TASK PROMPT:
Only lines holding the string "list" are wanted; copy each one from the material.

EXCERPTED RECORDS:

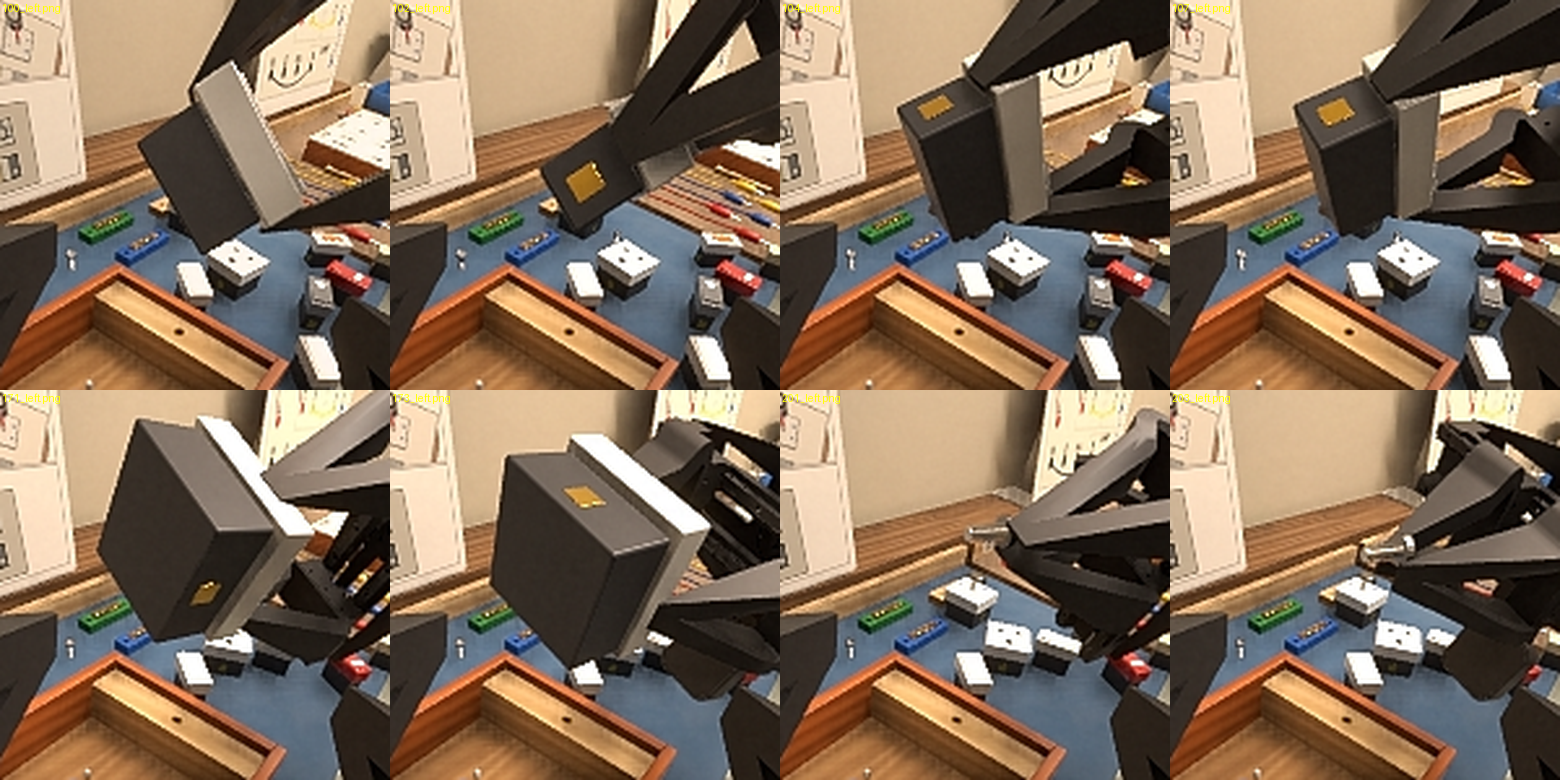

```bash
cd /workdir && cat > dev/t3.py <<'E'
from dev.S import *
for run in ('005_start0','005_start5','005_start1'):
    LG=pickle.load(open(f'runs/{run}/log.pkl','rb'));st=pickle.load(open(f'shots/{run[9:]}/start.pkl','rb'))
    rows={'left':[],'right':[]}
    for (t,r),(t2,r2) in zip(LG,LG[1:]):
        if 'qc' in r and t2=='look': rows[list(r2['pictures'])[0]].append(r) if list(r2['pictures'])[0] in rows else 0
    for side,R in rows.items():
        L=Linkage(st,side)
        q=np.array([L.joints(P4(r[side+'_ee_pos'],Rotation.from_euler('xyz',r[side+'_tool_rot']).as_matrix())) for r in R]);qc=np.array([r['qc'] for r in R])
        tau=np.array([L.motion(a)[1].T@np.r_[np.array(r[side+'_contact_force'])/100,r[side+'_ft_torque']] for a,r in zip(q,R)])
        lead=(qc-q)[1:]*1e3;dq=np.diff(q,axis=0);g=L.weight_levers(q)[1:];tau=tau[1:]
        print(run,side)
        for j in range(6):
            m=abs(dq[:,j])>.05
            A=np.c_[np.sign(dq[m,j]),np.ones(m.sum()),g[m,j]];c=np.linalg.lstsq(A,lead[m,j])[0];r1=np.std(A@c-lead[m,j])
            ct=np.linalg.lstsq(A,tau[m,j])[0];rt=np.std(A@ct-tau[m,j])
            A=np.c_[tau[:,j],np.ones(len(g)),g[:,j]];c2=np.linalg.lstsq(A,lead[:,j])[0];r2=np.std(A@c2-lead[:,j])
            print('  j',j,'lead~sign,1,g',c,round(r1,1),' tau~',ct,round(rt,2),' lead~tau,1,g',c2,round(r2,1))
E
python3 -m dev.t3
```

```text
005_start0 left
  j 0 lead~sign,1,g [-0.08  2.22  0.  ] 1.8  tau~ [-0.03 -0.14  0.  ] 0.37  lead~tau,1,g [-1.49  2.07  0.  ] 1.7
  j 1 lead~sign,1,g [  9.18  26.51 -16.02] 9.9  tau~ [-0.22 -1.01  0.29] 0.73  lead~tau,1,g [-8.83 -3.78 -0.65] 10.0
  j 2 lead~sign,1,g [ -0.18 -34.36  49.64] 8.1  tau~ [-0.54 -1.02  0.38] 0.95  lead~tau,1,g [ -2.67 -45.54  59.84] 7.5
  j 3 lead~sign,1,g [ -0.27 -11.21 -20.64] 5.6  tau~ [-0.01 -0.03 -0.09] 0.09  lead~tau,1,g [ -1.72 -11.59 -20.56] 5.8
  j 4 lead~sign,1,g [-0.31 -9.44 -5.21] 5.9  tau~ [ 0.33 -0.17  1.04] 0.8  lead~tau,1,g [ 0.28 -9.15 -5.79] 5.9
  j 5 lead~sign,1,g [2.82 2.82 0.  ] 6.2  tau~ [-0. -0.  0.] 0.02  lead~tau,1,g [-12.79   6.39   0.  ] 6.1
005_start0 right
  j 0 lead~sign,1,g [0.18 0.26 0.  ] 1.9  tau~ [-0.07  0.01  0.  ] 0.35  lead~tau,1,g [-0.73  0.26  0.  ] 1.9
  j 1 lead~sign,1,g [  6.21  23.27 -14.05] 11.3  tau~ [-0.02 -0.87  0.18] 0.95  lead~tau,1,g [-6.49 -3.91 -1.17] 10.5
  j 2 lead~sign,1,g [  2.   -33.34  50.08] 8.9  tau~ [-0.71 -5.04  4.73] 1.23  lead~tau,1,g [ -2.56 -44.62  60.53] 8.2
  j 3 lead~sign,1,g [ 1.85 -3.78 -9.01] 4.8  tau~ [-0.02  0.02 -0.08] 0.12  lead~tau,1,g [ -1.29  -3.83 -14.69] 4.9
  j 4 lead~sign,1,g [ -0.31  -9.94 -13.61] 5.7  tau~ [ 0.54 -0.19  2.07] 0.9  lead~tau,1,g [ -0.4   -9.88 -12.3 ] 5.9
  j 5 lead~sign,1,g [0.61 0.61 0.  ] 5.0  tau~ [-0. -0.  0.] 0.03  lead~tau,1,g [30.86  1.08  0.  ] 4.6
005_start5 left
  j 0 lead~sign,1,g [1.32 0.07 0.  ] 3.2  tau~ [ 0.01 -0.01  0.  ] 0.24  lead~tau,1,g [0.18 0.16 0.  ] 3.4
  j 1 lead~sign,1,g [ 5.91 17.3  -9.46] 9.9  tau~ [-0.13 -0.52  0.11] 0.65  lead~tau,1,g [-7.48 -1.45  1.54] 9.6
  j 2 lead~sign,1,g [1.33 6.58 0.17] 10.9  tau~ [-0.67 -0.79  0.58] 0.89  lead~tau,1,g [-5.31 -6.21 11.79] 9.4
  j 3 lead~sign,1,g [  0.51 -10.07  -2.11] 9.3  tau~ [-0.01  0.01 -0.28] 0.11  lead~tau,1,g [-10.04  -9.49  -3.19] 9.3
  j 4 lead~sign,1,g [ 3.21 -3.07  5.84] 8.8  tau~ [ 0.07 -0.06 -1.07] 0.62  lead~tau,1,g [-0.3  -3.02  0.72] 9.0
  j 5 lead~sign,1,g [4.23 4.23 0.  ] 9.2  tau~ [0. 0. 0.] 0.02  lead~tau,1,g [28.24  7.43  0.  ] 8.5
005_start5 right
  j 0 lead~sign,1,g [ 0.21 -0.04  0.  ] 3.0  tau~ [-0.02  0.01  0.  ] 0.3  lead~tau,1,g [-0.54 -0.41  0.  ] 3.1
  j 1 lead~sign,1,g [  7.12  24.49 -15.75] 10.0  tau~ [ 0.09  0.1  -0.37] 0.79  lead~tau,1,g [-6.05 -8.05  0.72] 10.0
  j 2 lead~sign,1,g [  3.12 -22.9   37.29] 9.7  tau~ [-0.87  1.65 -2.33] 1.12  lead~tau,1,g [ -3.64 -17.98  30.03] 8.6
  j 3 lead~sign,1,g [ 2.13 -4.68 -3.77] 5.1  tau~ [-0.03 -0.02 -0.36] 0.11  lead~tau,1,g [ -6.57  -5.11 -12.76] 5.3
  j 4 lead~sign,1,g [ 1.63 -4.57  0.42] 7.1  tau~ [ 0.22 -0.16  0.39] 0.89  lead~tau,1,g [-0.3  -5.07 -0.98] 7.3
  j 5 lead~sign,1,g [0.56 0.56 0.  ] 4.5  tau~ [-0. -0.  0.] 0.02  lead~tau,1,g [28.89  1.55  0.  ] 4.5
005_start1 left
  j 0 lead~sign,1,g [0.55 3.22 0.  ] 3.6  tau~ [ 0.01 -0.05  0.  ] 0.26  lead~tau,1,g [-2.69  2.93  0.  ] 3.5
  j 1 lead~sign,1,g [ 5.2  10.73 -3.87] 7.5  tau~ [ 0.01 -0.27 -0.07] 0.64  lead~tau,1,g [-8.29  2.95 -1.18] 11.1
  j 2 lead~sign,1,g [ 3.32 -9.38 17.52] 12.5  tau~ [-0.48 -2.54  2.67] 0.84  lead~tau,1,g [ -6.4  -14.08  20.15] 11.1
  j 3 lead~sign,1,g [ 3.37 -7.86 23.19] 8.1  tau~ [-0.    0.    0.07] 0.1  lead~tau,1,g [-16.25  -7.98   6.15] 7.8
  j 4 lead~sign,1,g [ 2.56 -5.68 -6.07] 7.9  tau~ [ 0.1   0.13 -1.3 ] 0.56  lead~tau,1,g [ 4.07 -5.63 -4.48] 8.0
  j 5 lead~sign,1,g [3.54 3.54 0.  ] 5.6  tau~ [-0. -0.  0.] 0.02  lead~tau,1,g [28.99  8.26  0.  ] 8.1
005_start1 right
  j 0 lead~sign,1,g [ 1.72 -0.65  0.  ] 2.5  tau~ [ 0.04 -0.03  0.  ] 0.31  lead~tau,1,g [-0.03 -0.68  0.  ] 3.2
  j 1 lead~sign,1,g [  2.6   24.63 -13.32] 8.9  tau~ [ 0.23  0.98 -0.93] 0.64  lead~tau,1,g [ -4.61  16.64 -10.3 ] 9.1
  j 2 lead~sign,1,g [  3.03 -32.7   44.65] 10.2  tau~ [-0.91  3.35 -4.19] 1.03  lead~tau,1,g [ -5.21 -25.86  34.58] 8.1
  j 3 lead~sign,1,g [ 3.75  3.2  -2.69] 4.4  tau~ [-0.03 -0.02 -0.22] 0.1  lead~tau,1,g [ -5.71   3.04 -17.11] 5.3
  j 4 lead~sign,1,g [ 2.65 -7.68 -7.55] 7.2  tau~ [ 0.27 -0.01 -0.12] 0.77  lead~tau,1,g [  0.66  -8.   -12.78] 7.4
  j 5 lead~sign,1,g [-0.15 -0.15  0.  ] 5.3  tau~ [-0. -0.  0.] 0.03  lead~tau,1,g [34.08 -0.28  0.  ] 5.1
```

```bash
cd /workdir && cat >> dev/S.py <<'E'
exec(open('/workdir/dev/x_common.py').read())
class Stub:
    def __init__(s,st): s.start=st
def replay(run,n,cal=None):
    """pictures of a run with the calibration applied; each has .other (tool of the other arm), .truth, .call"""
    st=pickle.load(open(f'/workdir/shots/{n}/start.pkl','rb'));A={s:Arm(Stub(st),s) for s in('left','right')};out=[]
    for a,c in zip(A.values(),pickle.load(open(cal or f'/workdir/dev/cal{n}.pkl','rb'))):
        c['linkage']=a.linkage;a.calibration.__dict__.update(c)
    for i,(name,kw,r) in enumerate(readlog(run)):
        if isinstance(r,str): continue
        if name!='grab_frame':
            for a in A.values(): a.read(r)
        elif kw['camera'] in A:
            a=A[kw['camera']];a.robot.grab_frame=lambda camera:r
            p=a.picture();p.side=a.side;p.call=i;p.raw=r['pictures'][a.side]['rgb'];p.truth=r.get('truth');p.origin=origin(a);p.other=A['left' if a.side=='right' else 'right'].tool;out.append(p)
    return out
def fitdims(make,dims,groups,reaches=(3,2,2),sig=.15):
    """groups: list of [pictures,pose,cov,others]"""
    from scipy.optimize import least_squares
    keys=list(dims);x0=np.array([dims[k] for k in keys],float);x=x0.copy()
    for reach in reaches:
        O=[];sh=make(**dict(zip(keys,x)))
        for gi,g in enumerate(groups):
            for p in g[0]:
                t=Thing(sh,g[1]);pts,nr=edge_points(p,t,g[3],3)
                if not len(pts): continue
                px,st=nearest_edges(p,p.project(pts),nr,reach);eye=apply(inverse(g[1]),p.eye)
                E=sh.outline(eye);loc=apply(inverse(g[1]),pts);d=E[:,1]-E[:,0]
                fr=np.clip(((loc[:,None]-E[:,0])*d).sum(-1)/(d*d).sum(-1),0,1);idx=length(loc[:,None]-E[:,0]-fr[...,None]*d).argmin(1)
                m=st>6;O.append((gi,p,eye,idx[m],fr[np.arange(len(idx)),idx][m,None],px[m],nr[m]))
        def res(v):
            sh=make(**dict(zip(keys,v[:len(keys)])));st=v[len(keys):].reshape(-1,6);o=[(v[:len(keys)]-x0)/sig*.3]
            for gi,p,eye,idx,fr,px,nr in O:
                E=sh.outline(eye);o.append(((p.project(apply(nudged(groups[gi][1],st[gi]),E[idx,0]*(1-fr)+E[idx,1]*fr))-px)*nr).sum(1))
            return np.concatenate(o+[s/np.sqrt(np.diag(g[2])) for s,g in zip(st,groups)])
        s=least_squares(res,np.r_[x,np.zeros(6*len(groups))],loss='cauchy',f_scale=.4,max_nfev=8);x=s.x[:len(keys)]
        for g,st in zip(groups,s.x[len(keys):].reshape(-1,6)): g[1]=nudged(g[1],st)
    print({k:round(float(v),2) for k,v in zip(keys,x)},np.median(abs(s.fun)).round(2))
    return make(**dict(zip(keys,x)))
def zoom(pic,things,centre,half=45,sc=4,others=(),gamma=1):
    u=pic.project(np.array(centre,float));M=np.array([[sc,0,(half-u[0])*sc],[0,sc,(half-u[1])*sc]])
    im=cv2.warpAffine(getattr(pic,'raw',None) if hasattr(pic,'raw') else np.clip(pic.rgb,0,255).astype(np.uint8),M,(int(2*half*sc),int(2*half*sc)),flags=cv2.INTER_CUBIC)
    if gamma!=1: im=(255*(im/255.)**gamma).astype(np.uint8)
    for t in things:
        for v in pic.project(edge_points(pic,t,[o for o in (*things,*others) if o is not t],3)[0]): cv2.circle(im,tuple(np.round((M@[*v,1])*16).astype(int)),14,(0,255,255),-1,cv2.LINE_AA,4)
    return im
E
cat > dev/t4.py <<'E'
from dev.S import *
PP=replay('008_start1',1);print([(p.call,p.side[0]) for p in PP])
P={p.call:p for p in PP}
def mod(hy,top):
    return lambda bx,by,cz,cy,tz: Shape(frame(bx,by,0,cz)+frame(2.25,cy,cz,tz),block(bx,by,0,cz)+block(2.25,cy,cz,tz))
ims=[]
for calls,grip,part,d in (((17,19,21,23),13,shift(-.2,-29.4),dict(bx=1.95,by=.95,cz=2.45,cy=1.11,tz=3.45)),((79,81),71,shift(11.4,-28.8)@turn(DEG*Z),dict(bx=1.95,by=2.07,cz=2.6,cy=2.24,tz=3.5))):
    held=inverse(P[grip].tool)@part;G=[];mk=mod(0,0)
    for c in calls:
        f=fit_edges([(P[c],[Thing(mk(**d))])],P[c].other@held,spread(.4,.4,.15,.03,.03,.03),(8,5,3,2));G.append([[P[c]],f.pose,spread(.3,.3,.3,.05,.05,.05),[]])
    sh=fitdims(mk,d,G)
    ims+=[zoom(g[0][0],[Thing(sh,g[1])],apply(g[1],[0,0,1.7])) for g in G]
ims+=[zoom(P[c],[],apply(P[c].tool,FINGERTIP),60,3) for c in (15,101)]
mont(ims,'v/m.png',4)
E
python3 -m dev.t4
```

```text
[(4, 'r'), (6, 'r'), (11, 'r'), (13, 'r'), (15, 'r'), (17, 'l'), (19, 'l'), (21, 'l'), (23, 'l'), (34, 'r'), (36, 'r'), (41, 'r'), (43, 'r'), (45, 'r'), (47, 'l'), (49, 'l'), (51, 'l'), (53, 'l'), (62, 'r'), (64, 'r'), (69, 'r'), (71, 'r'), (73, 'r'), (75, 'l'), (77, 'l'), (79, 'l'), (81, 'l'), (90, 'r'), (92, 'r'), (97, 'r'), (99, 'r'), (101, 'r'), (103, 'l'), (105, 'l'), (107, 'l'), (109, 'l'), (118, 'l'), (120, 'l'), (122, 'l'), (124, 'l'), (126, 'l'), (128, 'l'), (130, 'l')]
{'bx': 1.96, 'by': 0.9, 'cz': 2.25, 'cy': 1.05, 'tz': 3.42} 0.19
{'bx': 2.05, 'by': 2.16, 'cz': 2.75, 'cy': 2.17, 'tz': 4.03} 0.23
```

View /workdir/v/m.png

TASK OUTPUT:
        if 'qc' in r and t2=='look': rows[list(r2['pictures'])[0]].append(r) if list(r2['pictures'])[0] in rows else 0
    """groups: list of [pictures,pose,cov,others]"""
    keys=list(dims);x0=np.array([dims[k] for k in keys],float);x=x0.copy()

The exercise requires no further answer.